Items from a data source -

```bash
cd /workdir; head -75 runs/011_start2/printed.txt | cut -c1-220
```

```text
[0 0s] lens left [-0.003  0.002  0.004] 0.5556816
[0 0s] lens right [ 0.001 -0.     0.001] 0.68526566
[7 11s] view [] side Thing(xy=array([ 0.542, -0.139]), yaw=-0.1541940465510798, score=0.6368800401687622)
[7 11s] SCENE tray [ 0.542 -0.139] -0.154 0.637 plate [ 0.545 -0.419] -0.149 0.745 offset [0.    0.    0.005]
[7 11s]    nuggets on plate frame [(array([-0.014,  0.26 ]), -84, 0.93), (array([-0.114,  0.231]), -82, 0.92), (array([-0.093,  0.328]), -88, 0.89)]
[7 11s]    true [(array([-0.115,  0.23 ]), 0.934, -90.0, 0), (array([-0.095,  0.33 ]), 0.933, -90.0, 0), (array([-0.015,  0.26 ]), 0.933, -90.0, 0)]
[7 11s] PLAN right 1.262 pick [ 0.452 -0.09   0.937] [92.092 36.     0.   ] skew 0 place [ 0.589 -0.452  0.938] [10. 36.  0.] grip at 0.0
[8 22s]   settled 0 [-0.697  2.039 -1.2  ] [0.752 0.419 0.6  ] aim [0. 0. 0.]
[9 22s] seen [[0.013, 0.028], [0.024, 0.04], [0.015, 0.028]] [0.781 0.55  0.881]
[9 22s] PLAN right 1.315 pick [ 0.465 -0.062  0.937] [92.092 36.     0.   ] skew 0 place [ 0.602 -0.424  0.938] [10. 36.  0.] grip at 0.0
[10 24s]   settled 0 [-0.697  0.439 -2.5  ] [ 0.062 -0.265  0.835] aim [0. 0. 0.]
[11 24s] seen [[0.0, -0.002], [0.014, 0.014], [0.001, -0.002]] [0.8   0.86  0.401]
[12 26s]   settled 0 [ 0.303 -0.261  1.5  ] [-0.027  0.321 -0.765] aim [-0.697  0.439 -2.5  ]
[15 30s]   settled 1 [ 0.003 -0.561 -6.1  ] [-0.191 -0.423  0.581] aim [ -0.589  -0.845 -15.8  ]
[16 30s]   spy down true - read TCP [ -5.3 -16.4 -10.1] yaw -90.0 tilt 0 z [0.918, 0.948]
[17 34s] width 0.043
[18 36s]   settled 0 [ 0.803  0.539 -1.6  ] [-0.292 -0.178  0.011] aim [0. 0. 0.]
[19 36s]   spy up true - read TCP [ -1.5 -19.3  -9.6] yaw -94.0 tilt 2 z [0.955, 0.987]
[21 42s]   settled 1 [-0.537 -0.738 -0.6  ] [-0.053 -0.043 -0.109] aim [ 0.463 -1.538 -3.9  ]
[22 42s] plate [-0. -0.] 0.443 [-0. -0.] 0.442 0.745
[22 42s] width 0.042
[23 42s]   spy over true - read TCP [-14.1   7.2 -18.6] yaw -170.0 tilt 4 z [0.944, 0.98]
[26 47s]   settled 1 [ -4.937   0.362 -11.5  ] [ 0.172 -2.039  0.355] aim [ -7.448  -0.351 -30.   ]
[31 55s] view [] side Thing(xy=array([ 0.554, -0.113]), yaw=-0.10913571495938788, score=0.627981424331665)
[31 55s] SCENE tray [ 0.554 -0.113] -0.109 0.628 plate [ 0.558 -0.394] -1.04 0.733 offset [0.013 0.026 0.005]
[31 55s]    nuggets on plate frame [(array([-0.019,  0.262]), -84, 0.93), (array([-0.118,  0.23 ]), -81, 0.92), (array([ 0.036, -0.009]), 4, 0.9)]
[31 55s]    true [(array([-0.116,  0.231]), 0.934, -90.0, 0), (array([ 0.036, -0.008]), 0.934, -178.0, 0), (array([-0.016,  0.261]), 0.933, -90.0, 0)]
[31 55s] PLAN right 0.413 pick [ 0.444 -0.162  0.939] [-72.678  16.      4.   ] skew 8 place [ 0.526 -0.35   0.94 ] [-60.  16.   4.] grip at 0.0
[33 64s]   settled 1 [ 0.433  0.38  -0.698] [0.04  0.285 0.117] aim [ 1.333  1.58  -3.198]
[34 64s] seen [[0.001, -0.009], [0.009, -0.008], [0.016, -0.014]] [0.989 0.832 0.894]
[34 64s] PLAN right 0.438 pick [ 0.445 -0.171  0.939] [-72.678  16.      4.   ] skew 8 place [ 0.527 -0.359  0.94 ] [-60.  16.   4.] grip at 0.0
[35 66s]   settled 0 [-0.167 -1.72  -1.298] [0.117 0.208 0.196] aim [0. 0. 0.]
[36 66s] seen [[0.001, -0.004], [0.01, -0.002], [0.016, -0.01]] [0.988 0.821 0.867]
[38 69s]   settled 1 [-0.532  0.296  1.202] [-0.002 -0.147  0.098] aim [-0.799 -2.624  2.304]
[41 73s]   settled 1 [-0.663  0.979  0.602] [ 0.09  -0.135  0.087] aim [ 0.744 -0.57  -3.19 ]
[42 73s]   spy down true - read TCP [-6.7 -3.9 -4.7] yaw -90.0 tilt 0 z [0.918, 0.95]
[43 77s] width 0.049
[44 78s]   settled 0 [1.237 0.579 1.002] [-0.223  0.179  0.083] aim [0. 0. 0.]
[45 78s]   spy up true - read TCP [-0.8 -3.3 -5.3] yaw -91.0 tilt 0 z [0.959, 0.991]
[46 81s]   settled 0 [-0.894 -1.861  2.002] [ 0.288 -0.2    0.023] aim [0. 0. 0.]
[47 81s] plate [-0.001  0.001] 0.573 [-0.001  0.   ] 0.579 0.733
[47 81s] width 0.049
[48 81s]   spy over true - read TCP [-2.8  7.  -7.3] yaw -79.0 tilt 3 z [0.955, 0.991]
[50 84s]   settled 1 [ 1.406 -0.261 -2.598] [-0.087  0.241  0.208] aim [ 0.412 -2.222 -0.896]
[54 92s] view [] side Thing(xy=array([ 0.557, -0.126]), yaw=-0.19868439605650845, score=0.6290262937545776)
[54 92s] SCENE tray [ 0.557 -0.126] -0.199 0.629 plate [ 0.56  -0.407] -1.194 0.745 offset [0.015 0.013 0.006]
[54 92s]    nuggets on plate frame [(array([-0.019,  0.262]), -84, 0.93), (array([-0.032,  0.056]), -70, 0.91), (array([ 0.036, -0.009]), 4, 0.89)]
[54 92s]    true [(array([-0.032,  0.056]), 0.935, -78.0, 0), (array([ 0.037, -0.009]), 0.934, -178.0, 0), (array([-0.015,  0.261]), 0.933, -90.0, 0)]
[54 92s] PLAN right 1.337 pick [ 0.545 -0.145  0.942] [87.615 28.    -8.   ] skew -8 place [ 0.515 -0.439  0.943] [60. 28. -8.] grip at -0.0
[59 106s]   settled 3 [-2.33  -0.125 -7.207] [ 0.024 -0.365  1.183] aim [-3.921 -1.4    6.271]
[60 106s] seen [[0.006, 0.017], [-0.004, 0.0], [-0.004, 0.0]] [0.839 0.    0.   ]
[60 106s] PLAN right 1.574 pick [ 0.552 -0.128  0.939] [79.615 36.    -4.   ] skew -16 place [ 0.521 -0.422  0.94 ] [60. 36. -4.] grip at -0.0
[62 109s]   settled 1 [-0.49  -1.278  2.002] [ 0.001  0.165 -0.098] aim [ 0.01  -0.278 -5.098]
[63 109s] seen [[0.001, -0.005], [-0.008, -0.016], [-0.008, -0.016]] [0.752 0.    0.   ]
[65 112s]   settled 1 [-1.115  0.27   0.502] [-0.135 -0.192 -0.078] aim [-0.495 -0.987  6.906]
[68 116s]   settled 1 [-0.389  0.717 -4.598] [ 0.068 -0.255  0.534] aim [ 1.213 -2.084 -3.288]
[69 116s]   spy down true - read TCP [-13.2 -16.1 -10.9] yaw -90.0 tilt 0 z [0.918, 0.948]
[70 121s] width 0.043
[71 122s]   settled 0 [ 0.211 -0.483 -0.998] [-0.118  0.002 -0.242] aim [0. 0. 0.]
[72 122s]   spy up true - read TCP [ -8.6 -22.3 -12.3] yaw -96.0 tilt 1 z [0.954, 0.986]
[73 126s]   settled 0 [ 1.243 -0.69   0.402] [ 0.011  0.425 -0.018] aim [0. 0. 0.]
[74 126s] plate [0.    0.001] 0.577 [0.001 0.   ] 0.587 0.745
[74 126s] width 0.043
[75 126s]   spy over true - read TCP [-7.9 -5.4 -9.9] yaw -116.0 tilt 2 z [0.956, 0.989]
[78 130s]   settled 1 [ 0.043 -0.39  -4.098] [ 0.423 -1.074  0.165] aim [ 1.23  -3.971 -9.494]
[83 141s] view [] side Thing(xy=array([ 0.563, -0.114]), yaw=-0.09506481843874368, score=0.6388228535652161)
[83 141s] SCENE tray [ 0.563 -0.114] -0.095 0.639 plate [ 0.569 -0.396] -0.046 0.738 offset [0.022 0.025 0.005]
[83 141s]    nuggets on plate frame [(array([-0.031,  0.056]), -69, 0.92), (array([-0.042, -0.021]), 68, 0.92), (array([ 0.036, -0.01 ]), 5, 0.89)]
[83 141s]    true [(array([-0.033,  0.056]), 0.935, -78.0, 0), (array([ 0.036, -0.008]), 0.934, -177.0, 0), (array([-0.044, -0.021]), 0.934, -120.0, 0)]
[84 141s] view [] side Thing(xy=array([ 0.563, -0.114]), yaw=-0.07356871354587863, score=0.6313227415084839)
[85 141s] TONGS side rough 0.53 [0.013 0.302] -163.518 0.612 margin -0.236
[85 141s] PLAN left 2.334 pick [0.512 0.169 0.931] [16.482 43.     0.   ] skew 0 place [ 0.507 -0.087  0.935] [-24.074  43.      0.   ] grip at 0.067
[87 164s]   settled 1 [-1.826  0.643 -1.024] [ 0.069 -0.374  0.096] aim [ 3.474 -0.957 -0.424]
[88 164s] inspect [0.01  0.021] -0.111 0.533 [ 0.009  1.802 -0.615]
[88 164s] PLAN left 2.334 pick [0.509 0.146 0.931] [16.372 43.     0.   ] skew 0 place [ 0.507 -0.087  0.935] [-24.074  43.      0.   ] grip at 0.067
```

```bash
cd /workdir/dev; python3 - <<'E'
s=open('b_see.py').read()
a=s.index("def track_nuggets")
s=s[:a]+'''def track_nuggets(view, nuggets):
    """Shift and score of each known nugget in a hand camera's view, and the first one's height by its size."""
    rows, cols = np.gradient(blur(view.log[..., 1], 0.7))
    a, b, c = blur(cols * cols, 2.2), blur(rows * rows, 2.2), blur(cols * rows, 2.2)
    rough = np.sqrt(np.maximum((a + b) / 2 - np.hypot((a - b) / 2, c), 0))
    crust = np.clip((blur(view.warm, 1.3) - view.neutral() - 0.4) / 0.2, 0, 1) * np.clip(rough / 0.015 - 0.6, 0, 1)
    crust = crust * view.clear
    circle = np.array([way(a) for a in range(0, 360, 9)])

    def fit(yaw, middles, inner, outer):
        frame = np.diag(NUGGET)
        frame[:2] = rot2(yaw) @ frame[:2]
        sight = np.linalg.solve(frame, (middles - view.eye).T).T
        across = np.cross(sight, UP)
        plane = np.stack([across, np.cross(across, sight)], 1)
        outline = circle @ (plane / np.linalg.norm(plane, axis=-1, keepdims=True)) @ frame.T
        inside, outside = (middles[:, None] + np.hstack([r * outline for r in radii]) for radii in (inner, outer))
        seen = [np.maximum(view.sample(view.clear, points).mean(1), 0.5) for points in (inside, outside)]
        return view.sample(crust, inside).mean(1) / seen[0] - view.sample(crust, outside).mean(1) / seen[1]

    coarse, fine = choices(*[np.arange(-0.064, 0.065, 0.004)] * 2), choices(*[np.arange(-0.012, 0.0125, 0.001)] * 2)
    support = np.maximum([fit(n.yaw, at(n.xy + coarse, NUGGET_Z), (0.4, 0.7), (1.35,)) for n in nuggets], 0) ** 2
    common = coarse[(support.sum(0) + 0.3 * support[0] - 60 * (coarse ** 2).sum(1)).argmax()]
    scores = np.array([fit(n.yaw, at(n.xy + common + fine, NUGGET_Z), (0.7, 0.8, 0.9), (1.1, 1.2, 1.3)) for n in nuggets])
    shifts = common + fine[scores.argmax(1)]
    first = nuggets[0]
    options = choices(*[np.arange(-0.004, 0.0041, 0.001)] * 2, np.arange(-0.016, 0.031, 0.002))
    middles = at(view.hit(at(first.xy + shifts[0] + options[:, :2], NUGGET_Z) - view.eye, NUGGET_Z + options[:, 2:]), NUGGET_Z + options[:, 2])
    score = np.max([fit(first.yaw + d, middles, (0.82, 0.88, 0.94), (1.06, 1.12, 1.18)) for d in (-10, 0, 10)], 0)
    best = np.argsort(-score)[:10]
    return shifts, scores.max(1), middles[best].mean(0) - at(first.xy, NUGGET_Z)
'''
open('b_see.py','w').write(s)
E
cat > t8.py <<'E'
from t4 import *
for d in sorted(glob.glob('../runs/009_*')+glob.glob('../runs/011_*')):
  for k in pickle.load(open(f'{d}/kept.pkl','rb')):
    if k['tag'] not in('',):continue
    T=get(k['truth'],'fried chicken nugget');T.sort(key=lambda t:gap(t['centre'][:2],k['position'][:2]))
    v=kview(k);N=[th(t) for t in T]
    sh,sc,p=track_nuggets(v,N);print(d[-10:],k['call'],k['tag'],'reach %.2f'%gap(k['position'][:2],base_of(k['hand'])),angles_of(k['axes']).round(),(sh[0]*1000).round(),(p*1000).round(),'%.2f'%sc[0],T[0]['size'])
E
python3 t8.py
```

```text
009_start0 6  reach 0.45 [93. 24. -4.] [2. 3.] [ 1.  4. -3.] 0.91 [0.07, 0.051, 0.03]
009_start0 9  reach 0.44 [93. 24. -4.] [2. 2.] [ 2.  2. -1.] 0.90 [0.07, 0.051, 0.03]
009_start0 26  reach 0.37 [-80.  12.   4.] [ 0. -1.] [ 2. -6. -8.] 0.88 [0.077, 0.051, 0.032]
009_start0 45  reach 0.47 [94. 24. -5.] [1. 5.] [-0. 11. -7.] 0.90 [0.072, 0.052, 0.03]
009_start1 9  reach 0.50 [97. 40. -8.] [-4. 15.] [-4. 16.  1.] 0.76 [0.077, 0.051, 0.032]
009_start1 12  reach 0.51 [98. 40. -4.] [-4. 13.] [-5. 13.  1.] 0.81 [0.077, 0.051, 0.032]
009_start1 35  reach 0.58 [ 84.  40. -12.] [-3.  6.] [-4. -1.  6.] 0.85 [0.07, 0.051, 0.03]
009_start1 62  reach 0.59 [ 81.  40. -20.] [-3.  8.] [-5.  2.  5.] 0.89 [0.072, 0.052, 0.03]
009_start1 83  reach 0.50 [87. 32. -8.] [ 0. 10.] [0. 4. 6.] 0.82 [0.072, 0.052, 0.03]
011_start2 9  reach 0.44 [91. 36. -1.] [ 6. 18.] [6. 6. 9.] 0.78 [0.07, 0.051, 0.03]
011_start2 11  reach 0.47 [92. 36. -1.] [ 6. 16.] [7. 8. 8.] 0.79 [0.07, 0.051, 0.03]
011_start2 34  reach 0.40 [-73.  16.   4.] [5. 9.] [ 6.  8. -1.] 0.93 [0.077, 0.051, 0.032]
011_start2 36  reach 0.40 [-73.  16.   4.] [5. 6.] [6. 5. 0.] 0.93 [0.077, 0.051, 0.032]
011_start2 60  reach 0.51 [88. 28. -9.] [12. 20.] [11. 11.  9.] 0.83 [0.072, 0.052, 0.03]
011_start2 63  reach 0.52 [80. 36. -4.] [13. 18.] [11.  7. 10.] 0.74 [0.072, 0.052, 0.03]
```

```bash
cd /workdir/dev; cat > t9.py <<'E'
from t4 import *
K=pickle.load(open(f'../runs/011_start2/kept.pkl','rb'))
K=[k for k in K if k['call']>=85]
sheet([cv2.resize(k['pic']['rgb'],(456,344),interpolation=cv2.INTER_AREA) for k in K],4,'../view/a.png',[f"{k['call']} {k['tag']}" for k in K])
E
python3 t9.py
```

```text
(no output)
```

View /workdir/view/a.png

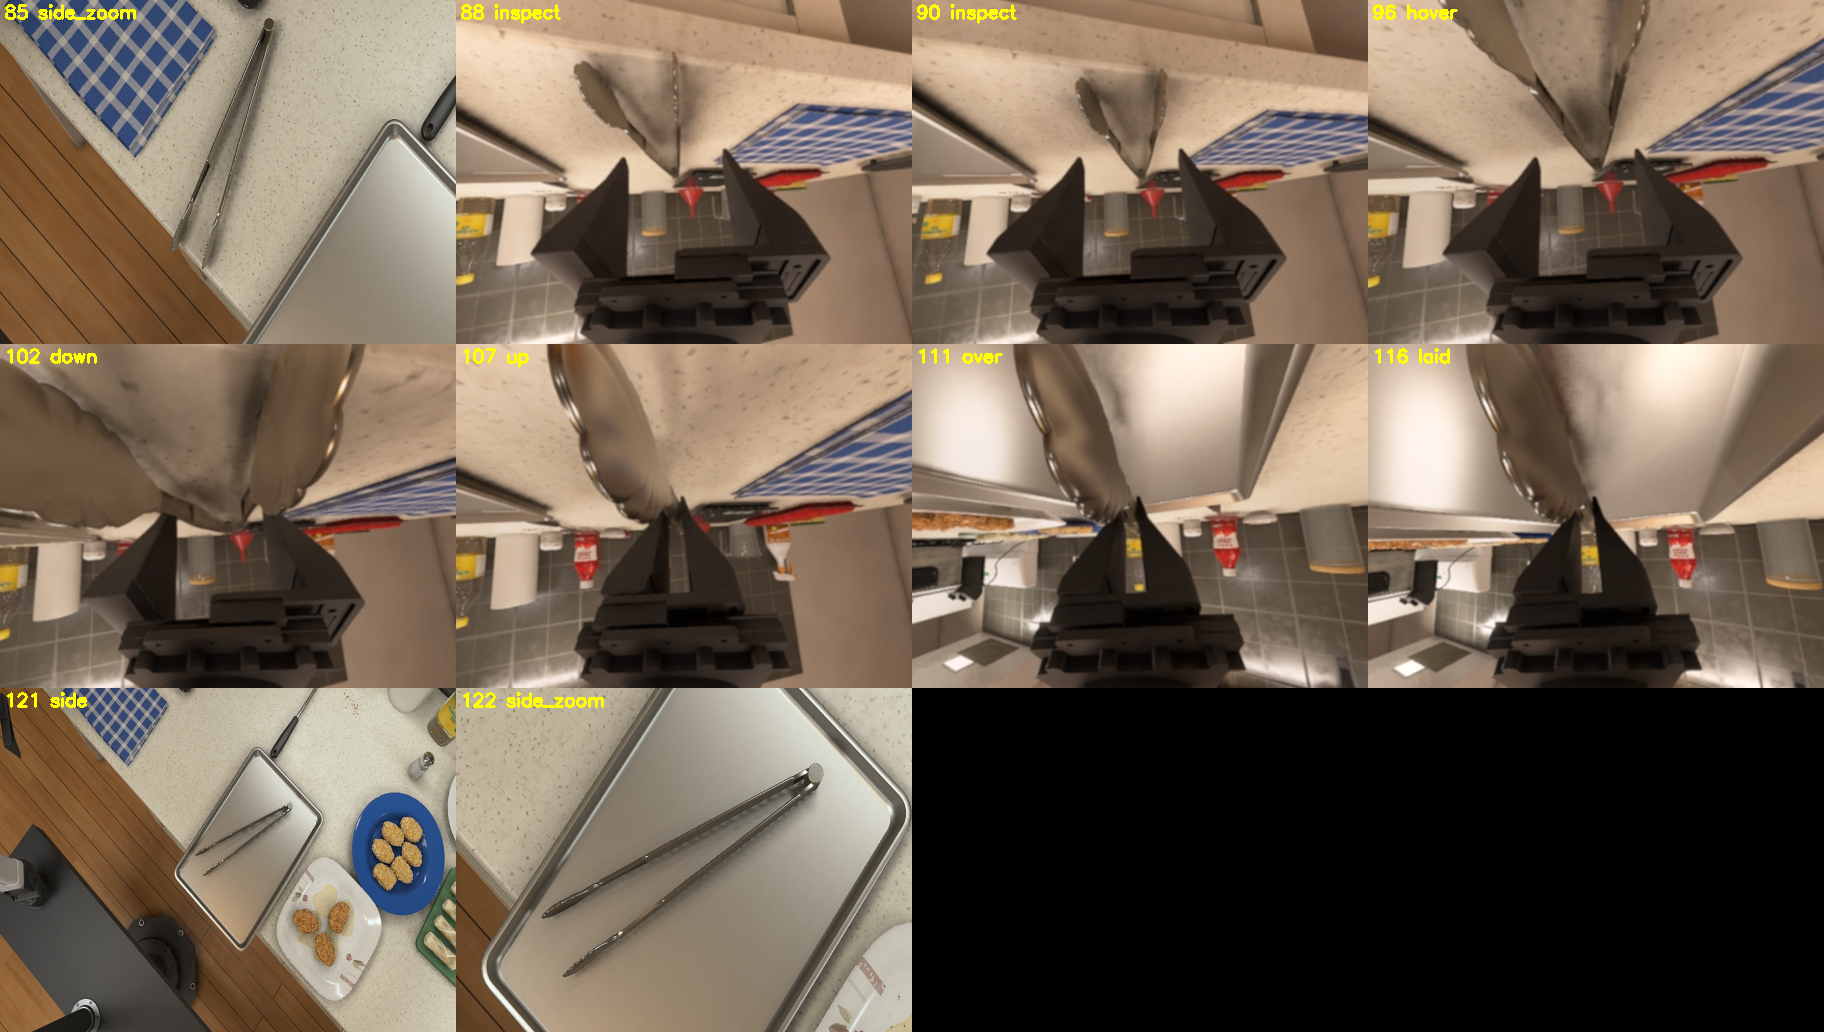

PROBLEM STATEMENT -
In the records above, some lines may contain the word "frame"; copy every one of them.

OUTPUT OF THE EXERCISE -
[7 11s]    nuggets on plate frame [(array([-0.014,  0.26 ]), -84, 0.93), (array([-0.114,  0.231]), -82, 0.92), (array([-0.093,  0.328]), -88, 0.89)]
[31 55s]    nuggets on plate frame [(array([-0.019,  0.262]), -84, 0.93), (array([-0.118,  0.23 ]), -81, 0.92), (array([ 0.036, -0.009]), 4, 0.9)]
[54 92s]    nuggets on plate frame [(array([-0.019,  0.262]), -84, 0.93), (array([-0.032,  0.056]), -70, 0.91), (array([ 0.036, -0.009]), 4, 0.89)]
[83 141s]    nuggets on plate frame [(array([-0.031,  0.056]), -69, 0.92), (array([-0.042, -0.021]), 68, 0.92), (array([ 0.036, -0.01 ]), 5, 0.89)]
        frame = np.diag(NUGGET)
        frame[:2] = rot2(yaw) @ frame[:2]
        sight = np.linalg.solve(frame, (middles - view.eye).T).T
        outline = circle @ (plane / np.linalg.norm(plane, axis=-1, keepdims=True)) @ frame.T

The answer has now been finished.